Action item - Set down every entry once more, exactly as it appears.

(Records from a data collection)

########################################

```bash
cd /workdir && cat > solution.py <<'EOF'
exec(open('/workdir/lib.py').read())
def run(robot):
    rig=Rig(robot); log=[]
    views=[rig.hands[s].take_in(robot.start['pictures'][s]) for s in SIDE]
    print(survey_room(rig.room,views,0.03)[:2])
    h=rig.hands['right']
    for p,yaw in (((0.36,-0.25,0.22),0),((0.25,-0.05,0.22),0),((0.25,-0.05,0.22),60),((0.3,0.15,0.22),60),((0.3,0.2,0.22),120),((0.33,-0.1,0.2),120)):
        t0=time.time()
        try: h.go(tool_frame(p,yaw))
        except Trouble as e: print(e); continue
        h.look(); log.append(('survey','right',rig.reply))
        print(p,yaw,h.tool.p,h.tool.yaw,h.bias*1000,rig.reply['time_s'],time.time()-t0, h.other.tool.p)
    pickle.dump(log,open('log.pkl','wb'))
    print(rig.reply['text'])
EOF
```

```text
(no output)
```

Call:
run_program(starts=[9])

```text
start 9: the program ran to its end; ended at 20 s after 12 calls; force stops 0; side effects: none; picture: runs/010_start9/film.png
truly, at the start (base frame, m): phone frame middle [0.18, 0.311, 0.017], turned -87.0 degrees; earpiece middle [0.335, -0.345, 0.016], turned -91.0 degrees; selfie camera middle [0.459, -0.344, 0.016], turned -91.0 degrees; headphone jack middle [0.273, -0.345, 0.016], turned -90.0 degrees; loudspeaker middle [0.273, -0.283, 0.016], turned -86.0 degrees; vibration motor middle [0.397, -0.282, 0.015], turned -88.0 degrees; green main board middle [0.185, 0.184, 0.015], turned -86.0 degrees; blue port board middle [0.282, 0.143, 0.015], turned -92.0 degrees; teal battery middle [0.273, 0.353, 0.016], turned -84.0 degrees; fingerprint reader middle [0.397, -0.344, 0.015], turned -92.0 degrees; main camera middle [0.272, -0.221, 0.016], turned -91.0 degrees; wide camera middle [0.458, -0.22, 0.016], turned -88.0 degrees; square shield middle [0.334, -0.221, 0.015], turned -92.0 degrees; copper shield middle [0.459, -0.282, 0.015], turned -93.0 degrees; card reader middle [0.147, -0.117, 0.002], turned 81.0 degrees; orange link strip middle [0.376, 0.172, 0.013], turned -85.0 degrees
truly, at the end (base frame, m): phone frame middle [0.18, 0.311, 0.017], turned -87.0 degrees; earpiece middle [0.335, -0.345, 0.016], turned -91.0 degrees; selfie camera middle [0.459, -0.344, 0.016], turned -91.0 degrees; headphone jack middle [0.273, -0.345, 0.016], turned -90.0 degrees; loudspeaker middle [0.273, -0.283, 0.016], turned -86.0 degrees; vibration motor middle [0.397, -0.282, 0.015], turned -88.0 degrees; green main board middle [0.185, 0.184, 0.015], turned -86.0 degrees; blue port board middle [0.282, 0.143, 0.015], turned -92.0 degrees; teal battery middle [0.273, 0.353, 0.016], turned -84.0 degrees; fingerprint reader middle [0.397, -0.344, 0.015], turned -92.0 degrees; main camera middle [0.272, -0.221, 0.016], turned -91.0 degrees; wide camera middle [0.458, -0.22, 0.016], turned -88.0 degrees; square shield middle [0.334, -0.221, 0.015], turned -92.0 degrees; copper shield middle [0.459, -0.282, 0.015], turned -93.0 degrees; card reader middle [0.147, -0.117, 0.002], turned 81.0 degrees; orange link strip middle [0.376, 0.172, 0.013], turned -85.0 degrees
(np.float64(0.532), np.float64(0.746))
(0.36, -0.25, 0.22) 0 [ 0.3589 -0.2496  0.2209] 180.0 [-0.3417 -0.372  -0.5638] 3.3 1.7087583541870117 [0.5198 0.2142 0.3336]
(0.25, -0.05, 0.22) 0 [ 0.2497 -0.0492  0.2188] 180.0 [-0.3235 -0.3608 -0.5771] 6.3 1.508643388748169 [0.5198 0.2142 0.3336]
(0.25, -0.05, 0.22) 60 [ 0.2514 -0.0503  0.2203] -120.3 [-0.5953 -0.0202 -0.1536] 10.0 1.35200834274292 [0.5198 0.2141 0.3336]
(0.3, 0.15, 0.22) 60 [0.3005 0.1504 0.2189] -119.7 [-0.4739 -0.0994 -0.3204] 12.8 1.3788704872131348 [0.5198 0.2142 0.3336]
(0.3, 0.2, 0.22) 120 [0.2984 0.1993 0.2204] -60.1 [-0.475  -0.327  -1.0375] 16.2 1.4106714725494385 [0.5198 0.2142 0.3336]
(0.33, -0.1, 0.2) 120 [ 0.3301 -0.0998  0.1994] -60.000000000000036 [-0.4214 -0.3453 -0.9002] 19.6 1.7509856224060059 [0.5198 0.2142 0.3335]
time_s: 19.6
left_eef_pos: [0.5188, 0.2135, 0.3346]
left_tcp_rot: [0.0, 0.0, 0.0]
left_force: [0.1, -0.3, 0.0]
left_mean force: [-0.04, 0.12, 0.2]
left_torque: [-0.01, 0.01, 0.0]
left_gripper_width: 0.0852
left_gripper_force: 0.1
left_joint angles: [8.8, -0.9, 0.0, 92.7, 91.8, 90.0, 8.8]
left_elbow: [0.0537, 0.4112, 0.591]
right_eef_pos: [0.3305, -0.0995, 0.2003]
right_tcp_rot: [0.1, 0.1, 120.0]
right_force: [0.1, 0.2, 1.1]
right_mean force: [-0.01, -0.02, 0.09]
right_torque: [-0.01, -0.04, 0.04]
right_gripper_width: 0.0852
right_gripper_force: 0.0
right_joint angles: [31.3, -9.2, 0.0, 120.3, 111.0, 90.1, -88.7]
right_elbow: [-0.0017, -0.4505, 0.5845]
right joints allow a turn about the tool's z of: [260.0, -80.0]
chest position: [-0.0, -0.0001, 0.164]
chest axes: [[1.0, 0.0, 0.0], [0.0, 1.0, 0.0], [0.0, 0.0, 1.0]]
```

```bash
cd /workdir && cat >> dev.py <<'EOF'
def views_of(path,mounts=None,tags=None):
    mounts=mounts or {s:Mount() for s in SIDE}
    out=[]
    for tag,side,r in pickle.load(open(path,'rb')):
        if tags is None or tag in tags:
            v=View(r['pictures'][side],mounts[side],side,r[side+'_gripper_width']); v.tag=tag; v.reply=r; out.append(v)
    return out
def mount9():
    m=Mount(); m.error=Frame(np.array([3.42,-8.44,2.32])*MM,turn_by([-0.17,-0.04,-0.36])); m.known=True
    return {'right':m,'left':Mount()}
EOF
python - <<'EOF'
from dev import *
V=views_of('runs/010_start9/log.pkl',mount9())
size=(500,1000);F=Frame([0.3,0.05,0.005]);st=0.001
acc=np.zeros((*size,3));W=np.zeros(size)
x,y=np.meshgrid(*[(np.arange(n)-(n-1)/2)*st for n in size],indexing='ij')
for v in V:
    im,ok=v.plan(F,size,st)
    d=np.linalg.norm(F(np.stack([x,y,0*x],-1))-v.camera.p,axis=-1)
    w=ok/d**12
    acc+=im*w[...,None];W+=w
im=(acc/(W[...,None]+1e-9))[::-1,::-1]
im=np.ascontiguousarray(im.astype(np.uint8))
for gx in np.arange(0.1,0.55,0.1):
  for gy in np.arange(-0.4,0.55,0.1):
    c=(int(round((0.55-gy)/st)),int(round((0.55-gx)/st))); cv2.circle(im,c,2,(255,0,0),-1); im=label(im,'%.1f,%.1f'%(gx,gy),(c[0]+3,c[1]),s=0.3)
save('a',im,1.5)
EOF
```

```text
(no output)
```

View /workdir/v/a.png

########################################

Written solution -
```bash
cd /workdir && cat > solution.py <<'EOF'
exec(open('/workdir/lib.py').read())
def run(robot):
    rig=Rig(robot); log=[]
    views=[rig.hands[s].take_in(robot.start['pictures'][s]) for s in SIDE]
    print(survey_room(rig.room,views,0.03)[:2])
    h=rig.hands['right']
    for p,yaw in (((0.36,-0.25,0.22),0),((0.25,-0.05,0.22),0),((0.25,-0.05,0.22),60),((0.3,0.15,0.22),60),((0.3,0.2,0.22),120),((0.33,-0.1,0.2),120)):
        t0=time.time()
        try: h.go(tool_frame(p,yaw))
        except Trouble as e: print(e); continue
        h.look(); log.append(('survey','right',rig.reply))
        print(p,yaw,h.tool.p,h.tool.yaw,h.bias*1000,rig.reply['time_s'],time.time()-t0, h.other.tool.p)
    pickle.dump(log,open('log.pkl','wb'))
    print(rig.reply['text'])
EOF
```

```text
(no output)
```

Call:
run_program(starts=[9])

```text
start 9: the program ran to its end; ended at 20 s after 12 calls; force stops 0; side effects: none; picture: runs/010_start9/film.png
truly, at the start (base frame, m): phone frame middle [0.18, 0.311, 0.017], turned -87.0 degrees; earpiece middle [0.335, -0.345, 0.016], turned -91.0 degrees; selfie camera middle [0.459, -0.344, 0.016], turned -91.0 degrees; headphone jack middle [0.273, -0.345, 0.016], turned -90.0 degrees; loudspeaker middle [0.273, -0.283, 0.016], turned -86.0 degrees; vibration motor middle [0.397, -0.282, 0.015], turned -88.0 degrees; green main board middle [0.185, 0.184, 0.015], turned -86.0 degrees; blue port board middle [0.282, 0.143, 0.015], turned -92.0 degrees; teal battery middle [0.273, 0.353, 0.016], turned -84.0 degrees; fingerprint reader middle [0.397, -0.344, 0.015], turned -92.0 degrees; main camera middle [0.272, -0.221, 0.016], turned -91.0 degrees; wide camera middle [0.458, -0.22, 0.016], turned -88.0 degrees; square shield middle [0.334, -0.221, 0.015], turned -92.0 degrees; copper shield middle [0.459, -0.282, 0.015], turned -93.0 degrees; card reader middle [0.147, -0.117, 0.002], turned 81.0 degrees; orange link strip middle [0.376, 0.172, 0.013], turned -85.0 degrees
truly, at the end (base frame, m): phone frame middle [0.18, 0.311, 0.017], turned -87.0 degrees; earpiece middle [0.335, -0.345, 0.016], turned -91.0 degrees; selfie camera middle [0.459, -0.344, 0.016], turned -91.0 degrees; headphone jack middle [0.273, -0.345, 0.016], turned -90.0 degrees; loudspeaker middle [0.273, -0.283, 0.016], turned -86.0 degrees; vibration motor middle [0.397, -0.282, 0.015], turned -88.0 degrees; green main board middle [0.185, 0.184, 0.015], turned -86.0 degrees; blue port board middle [0.282, 0.143, 0.015], turned -92.0 degrees; teal battery middle [0.273, 0.353, 0.016], turned -84.0 degrees; fingerprint reader middle [0.397, -0.344, 0.015], turned -92.0 degrees; main camera middle [0.272, -0.221, 0.016], turned -91.0 degrees; wide camera middle [0.458, -0.22, 0.016], turned -88.0 degrees; square shield middle [0.334, -0.221, 0.015], turned -92.0 degrees; copper shield middle [0.459, -0.282, 0.015], turned -93.0 degrees; card reader middle [0.147, -0.117, 0.002], turned 81.0 degrees; orange link strip middle [0.376, 0.172, 0.013], turned -85.0 degrees
(np.float64(0.532), np.float64(0.746))
(0.36, -0.25, 0.22) 0 [ 0.3589 -0.2496  0.2209] 180.0 [-0.3417 -0.372  -0.5638] 3.3 1.7087583541870117 [0.5198 0.2142 0.3336]
(0.25, -0.05, 0.22) 0 [ 0.2497 -0.0492  0.2188] 180.0 [-0.3235 -0.3608 -0.5771] 6.3 1.508643388748169 [0.5198 0.2142 0.3336]
(0.25, -0.05, 0.22) 60 [ 0.2514 -0.0503  0.2203] -120.3 [-0.5953 -0.0202 -0.1536] 10.0 1.35200834274292 [0.5198 0.2141 0.3336]
(0.3, 0.15, 0.22) 60 [0.3005 0.1504 0.2189] -119.7 [-0.4739 -0.0994 -0.3204] 12.8 1.3788704872131348 [0.5198 0.2142 0.3336]
(0.3, 0.2, 0.22) 120 [0.2984 0.1993 0.2204] -60.1 [-0.475  -0.327  -1.0375] 16.2 1.4106714725494385 [0.5198 0.2142 0.3336]
(0.33, -0.1, 0.2) 120 [ 0.3301 -0.0998  0.1994] -60.000000000000036 [-0.4214 -0.3453 -0.9002] 19.6 1.7509856224060059 [0.5198 0.2142 0.3335]
time_s: 19.6
left_eef_pos: [0.5188, 0.2135, 0.3346]
left_tcp_rot: [0.0, 0.0, 0.0]
left_force: [0.1, -0.3, 0.0]
left_mean force: [-0.04, 0.12, 0.2]
left_torque: [-0.01, 0.01, 0.0]
left_gripper_width: 0.0852
left_gripper_force: 0.1
left_joint angles: [8.8, -0.9, 0.0, 92.7, 91.8, 90.0, 8.8]
left_elbow: [0.0537, 0.4112, 0.591]
right_eef_pos: [0.3305, -0.0995, 0.2003]
right_tcp_rot: [0.1, 0.1, 120.0]
right_force: [0.1, 0.2, 1.1]
right_mean force: [-0.01, -0.02, 0.09]
right_torque: [-0.01, -0.04, 0.04]
right_gripper_width: 0.0852
right_gripper_force: 0.0
right_joint angles: [31.3, -9.2, 0.0, 120.3, 111.0, 90.1, -88.7]
right_elbow: [-0.0017, -0.4505, 0.5845]
right joints allow a turn about the tool's z of: [260.0, -80.0]
chest position: [-0.0, -0.0001, 0.164]
chest axes: [[1.0, 0.0, 0.0], [0.0, 1.0, 0.0], [0.0, 0.0, 1.0]]
```

```bash
cd /workdir && cat >> dev.py <<'EOF'
def views_of(path,mounts=None,tags=None):
    mounts=mounts or {s:Mount() for s in SIDE}
    out=[]
    for tag,side,r in pickle.load(open(path,'rb')):
        if tags is None or tag in tags:
            v=View(r['pictures'][side],mounts[side],side,r[side+'_gripper_width']); v.tag=tag; v.reply=r; out.append(v)
    return out
def mount9():
    m=Mount(); m.error=Frame(np.array([3.42,-8.44,2.32])*MM,turn_by([-0.17,-0.04,-0.36])); m.known=True
    return {'right':m,'left':Mount()}
EOF
python - <<'EOF'
from dev import *
V=views_of('runs/010_start9/log.pkl',mount9())
size=(500,1000);F=Frame([0.3,0.05,0.005]);st=0.001
acc=np.zeros((*size,3));W=np.zeros(size)
x,y=np.meshgrid(*[(np.arange(n)-(n-1)/2)*st for n in size],indexing='ij')
for v in V:
    im,ok=v.plan(F,size,st)
    d=np.linalg.norm(F(np.stack([x,y,0*x],-1))-v.camera.p,axis=-1)
    w=ok/d**12
    acc+=im*w[...,None];W+=w
im=(acc/(W[...,None]+1e-9))[::-1,::-1]
im=np.ascontiguousarray(im.astype(np.uint8))
for gx in np.arange(0.1,0.55,0.1):
  for gy in np.arange(-0.4,0.55,0.1):
    c=(int(round((0.55-gy)/st)),int(round((0.55-gx)/st))); cv2.circle(im,c,2,(255,0,0),-1); im=label(im,'%.1f,%.1f'%(gx,gy),(c[0]+3,c[1]),s=0.3)
save('a',im,1.5)
EOF
```

```text
(no output)
```

View /workdir/v/a.png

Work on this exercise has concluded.